Obstruction of Justice engages when ANY act is done that either "delays" or "defeats justice." Exactly how is justice facilitated by a process that allows cops to prepare an exhoneration script for a fellow cop?
Of course, Ian Bush was arrested for Obstruction of Justice. Was it a lawful arrest? No. Case law does not engage when someone goofs on a cop by giving them a fake name; it only engages when there is a clear attempt to defeat justice, and a present ability to do it. Koester admitted that Bush complied almost immediately. That would negate Obstruction.

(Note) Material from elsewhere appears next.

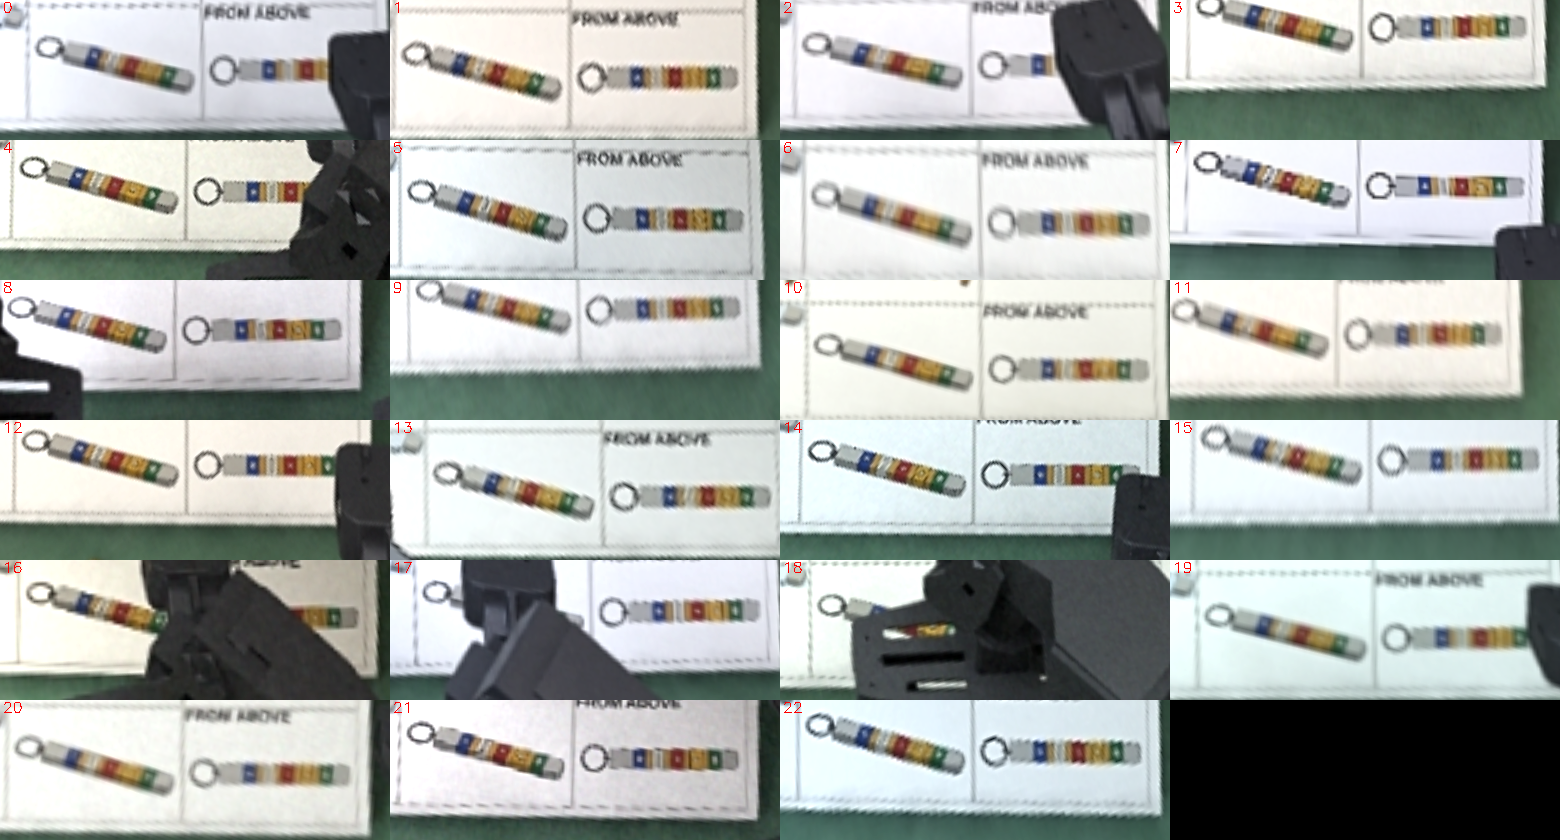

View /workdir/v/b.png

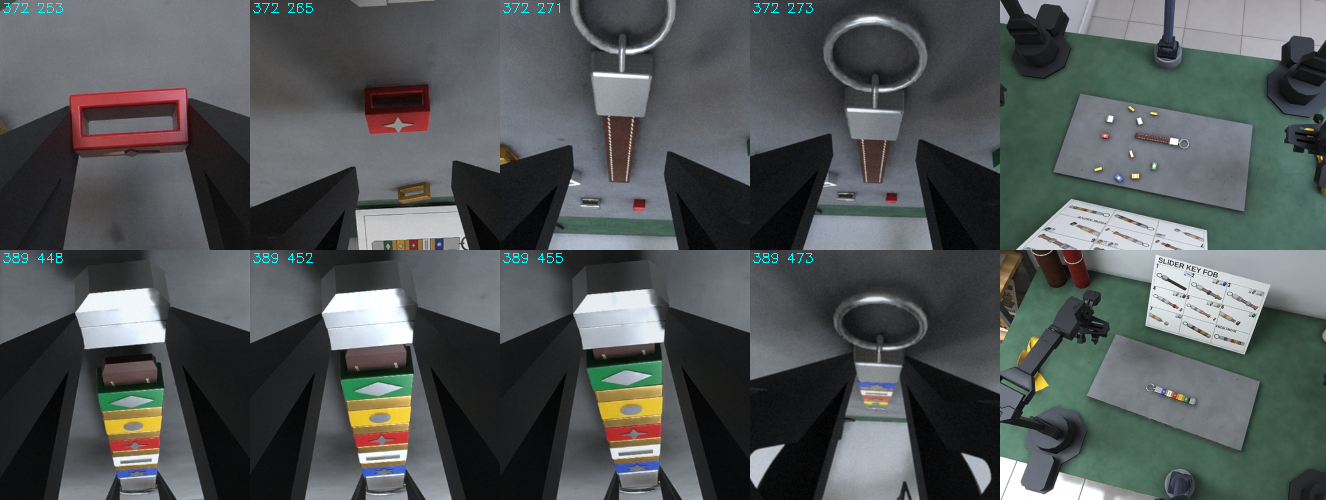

As for the open-beer "charge," unlike Criminal Code offences - only Crown Counsel may register charges in BC, Quebec and New Brunswick - cops can enter charges under the Provincial Offences Act, but the usual practice is to have the alleged offender sign a promise to appear, under penalty of arrest for Obstruction. As long as they present ID, there is no obligation to take them in for booking. Koester admits that Bush was arrested because the cop omitted to carry the Promise to Appear document (that is a gross abuse of process, that would negate the Provincial Offence). An arrest is an extreme deprivation of liberty; arrests cannot be executed because a cop feels humiliated by temporary non-compliance.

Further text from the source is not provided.